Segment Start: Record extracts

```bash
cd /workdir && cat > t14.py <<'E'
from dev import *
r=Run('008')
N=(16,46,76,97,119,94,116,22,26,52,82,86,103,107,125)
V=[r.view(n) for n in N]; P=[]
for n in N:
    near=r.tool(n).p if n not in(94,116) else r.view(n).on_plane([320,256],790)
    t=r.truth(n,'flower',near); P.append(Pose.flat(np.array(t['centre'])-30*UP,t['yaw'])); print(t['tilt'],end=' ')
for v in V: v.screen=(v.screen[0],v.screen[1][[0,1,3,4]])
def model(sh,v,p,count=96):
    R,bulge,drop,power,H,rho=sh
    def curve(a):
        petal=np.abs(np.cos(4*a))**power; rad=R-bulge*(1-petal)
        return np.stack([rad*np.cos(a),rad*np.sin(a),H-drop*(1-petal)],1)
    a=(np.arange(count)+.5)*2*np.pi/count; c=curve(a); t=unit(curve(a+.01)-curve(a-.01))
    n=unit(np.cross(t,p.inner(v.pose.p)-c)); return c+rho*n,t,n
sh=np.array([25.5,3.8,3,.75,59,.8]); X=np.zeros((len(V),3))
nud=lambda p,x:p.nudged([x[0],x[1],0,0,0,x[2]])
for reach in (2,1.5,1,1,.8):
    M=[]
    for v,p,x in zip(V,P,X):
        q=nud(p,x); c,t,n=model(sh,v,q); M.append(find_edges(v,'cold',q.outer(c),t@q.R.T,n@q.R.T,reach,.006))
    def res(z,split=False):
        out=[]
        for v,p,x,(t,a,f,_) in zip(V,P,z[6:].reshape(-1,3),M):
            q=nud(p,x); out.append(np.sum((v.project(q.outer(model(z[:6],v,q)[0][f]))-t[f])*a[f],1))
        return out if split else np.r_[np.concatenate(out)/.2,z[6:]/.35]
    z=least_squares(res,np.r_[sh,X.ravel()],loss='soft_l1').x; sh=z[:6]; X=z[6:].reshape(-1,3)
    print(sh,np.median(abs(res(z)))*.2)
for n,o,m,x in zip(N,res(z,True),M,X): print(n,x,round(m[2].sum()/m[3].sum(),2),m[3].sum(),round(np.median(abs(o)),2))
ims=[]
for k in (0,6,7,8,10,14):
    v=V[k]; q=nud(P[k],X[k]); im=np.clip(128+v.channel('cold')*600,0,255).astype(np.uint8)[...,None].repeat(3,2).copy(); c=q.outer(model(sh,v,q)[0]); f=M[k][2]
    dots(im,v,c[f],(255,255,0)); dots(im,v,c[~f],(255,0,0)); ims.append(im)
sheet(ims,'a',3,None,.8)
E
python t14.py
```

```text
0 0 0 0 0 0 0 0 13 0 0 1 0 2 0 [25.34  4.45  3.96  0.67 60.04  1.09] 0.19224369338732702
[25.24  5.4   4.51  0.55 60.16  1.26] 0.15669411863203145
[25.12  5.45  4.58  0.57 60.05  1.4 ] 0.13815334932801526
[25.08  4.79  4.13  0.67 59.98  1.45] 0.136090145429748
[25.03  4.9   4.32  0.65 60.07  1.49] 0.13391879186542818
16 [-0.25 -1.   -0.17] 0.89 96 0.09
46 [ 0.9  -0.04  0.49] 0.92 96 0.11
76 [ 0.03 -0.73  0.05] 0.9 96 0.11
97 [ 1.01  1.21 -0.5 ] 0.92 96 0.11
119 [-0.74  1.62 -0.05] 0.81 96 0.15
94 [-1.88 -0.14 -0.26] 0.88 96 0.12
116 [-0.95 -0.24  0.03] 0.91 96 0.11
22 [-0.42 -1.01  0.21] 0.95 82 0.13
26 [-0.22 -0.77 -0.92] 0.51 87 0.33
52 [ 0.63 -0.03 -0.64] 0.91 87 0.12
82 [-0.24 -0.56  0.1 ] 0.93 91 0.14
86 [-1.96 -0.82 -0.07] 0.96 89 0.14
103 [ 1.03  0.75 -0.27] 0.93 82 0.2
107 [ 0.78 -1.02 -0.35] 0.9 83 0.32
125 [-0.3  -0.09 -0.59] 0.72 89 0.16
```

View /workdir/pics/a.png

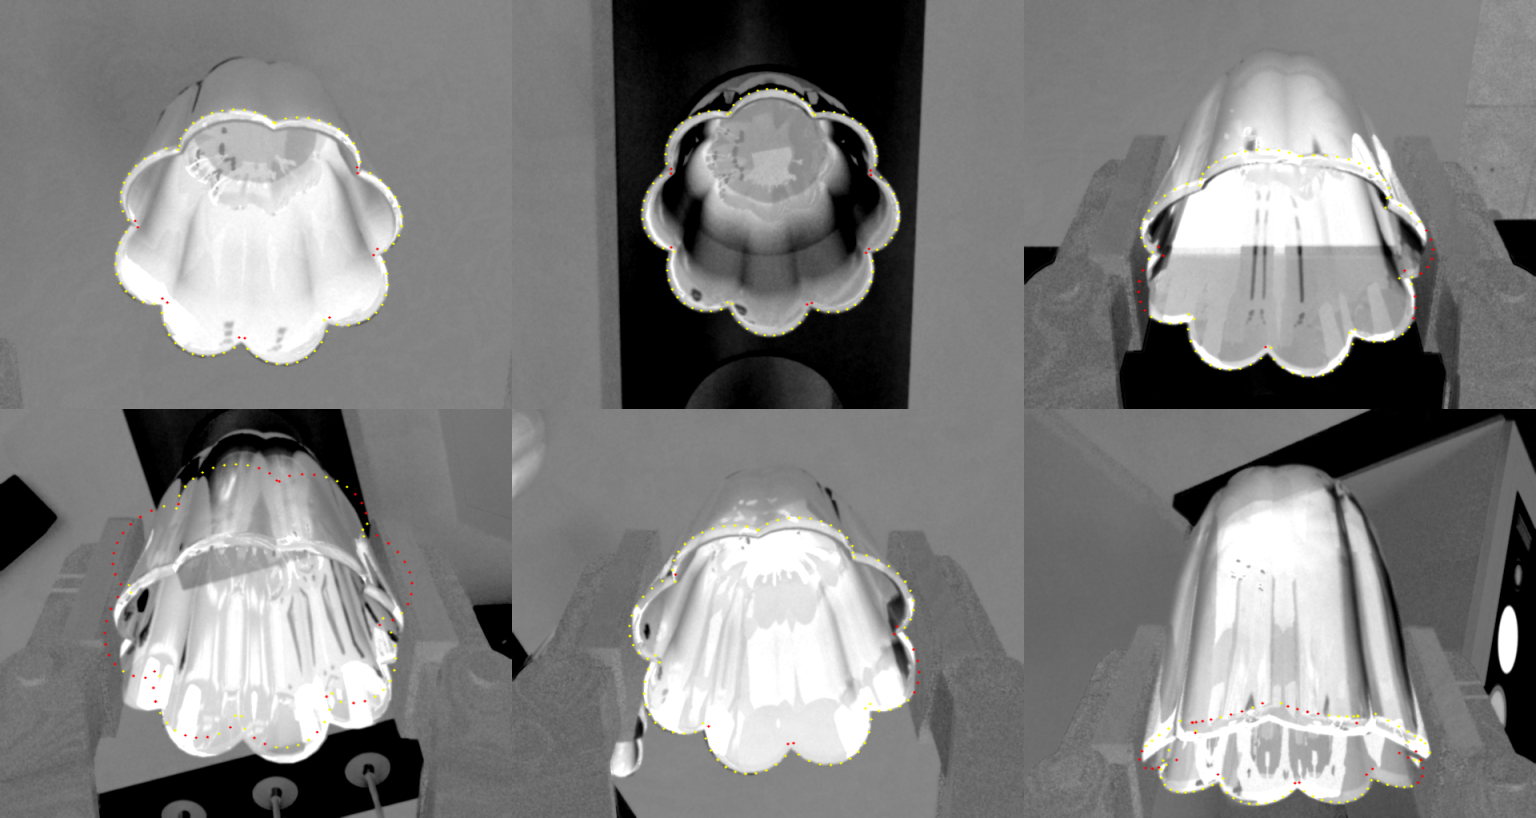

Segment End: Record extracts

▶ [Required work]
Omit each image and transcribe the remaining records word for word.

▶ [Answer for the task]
```bash
cd /workdir && cat > t14.py <<'E'
from dev import *
r=Run('008')
N=(16,46,76,97,119,94,116,22,26,52,82,86,103,107,125)
V=[r.view(n) for n in N]; P=[]
for n in N:
    near=r.tool(n).p if n not in(94,116) else r.view(n).on_plane([320,256],790)
    t=r.truth(n,'flower',near); P.append(Pose.flat(np.array(t['centre'])-30*UP,t['yaw'])); print(t['tilt'],end=' ')
for v in V: v.screen=(v.screen[0],v.screen[1][[0,1,3,4]])
def model(sh,v,p,count=96):
    R,bulge,drop,power,H,rho=sh
    def curve(a):
        petal=np.abs(np.cos(4*a))**power; rad=R-bulge*(1-petal)
        return np.stack([rad*np.cos(a),rad*np.sin(a),H-drop*(1-petal)],1)
    a=(np.arange(count)+.5)*2*np.pi/count; c=curve(a); t=unit(curve(a+.01)-curve(a-.01))
    n=unit(np.cross(t,p.inner(v.pose.p)-c)); return c+rho*n,t,n
sh=np.array([25.5,3.8,3,.75,59,.8]); X=np.zeros((len(V),3))
nud=lambda p,x:p.nudged([x[0],x[1],0,0,0,x[2]])
for reach in (2,1.5,1,1,.8):
    M=[]
    for v,p,x in zip(V,P,X):
        q=nud(p,x); c,t,n=model(sh,v,q); M.append(find_edges(v,'cold',q.outer(c),t@q.R.T,n@q.R.T,reach,.006))
    def res(z,split=False):
        out=[]
        for v,p,x,(t,a,f,_) in zip(V,P,z[6:].reshape(-1,3),M):
            q=nud(p,x); out.append(np.sum((v.project(q.outer(model(z[:6],v,q)[0][f]))-t[f])*a[f],1))
        return out if split else np.r_[np.concatenate(out)/.2,z[6:]/.35]
    z=least_squares(res,np.r_[sh,X.ravel()],loss='soft_l1').x; sh=z[:6]; X=z[6:].reshape(-1,3)
    print(sh,np.median(abs(res(z)))*.2)
for n,o,m,x in zip(N,res(z,True),M,X): print(n,x,round(m[2].sum()/m[3].sum(),2),m[3].sum(),round(np.median(abs(o)),2))
ims=[]
for k in (0,6,7,8,10,14):
    v=V[k]; q=nud(P[k],X[k]); im=np.clip(128+v.channel('cold')*600,0,255).astype(np.uint8)[...,None].repeat(3,2).copy(); c=q.outer(model(sh,v,q)[0]); f=M[k][2]
    dots(im,v,c[f],(255,255,0)); dots(im,v,c[~f],(255,0,0)); ims.append(im)
sheet(ims,'a',3,None,.8)
E
python t14.py
```

```text
0 0 0 0 0 0 0 0 13 0 0 1 0 2 0 [25.34  4.45  3.96  0.67 60.04  1.09] 0.19224369338732702
[25.24  5.4   4.51  0.55 60.16  1.26] 0.15669411863203145
[25.12  5.45  4.58  0.57 60.05  1.4 ] 0.13815334932801526
[25.08  4.79  4.13  0.67 59.98  1.45] 0.136090145429748
[25.03  4.9   4.32  0.65 60.07  1.49] 0.13391879186542818
16 [-0.25 -1.   -0.17] 0.89 96 0.09
46 [ 0.9  -0.04  0.49] 0.92 96 0.11
76 [ 0.03 -0.73  0.05] 0.9 96 0.11
97 [ 1.01  1.21 -0.5 ] 0.92 96 0.11
119 [-0.74  1.62 -0.05] 0.81 96 0.15
94 [-1.88 -0.14 -0.26] 0.88 96 0.12
116 [-0.95 -0.24  0.03] 0.91 96 0.11
22 [-0.42 -1.01  0.21] 0.95 82 0.13
26 [-0.22 -0.77 -0.92] 0.51 87 0.33
52 [ 0.63 -0.03 -0.64] 0.91 87 0.12
82 [-0.24 -0.56  0.1 ] 0.93 91 0.14
86 [-1.96 -0.82 -0.07] 0.96 89 0.14
103 [ 1.03  0.75 -0.27] 0.93 82 0.2
107 [ 0.78 -1.02 -0.35] 0.9 83 0.32
125 [-0.3  -0.09 -0.59] 0.72 89 0.16
```

View /workdir/pics/a.png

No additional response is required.